A provável causa da morte de Fleury foi escondida da história, pela direita – já que provavelmente foi assassinado por comandantes da repressão – e pela esquerda, devido a questões pessoais.

Na época, Fleury apaixonou-se por uma jovem advogada. Seria apenas um caso de amor não fosse a circunstância de que era irmã de um dos principais jornalistas da oposição à ditadura. A moça morava em um apartamento atrás da PUC de São Paulo. Uma de suas amigas era a teatróloga Leilah Assumpção.

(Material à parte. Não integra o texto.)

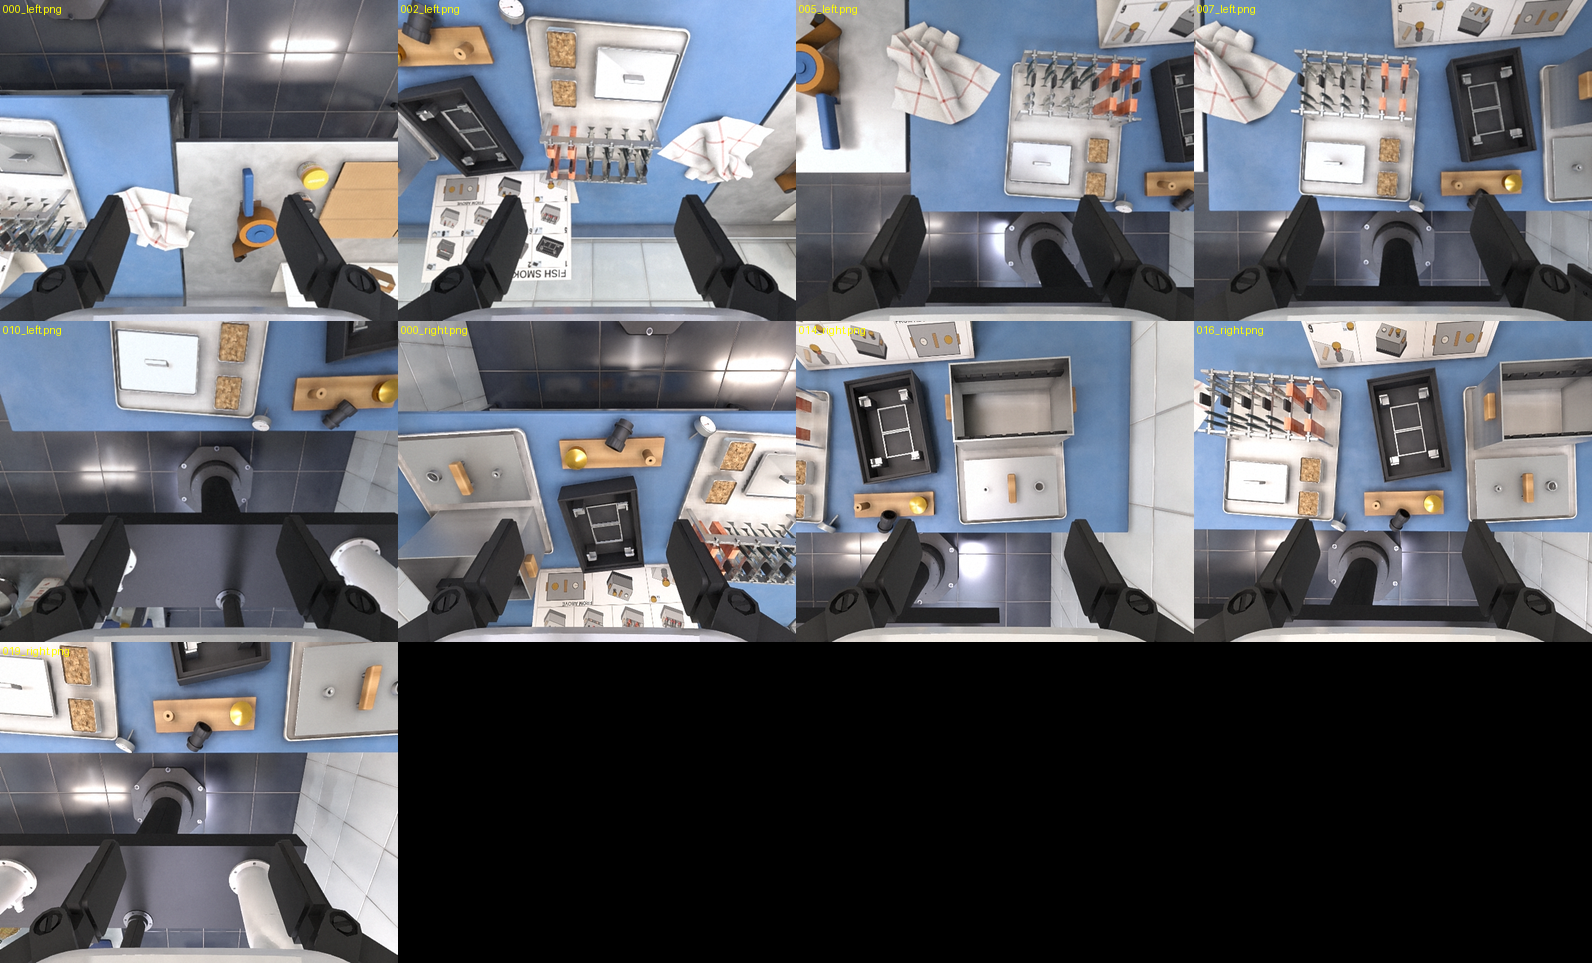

Mantinham encontros clandestinos, por razões óbvias. Em determinado momento, Fleury decidiu dar o passo mais audacioso da sua vida: fugir do Brasil com a namorada. Chegaram a planejar a fuga em uma viagem do ditador brasileiro João Baptista Figueiredo ao Paraguai, na posse de Stroessner. A ideia era levar a namorada e, de lá, fugirem para algum país da Europa. Seria a maneira de escapar dos crimes pelos quais era acusado, de tortura à corrupção. Ainda mais que, sendo civil, não teria a blindagem que as Forças Armadas montaram para seus torturadores.

A morte ocorreu logo depois de planejarem a fuga, e antes da ida de Figueiredo ao Paraguai. A viagem de Figueiredo foi adiada, devido justamente à morte de Fleury e à situação política instável no Paraguai. Acabou ocorrendo um ano depois.

Alguns meses antes, foi assassinado o embaixador José Jobim, depois de ter comentado, em uma festa, as informações de que dispunha sobre a corrupção na construção da binacional usina de Itaipu. A morte foi tratada como suicídio. Na época, o presidente da Itaipu era o general Costa Cavalcanti – que o jornalista golberista Elio Gaspari costuma apresentar como símbolo da honestidade.

Quando a Comissão Nacional da Verdade (CNV) reconheceu o assassinato de Jobim, em 2014, ficou claro que o governo militar planejara uma série de queima de arquivos antes da abertura gradual planejada por Golbery.

A namorada de Fleury faleceu meses atrás, levando com ela sua história. Ainda há testemunhas vivas dessa tragédia na qual o mais implacável dos torturadores brasileiros foi enredado nas teias de uma paixão.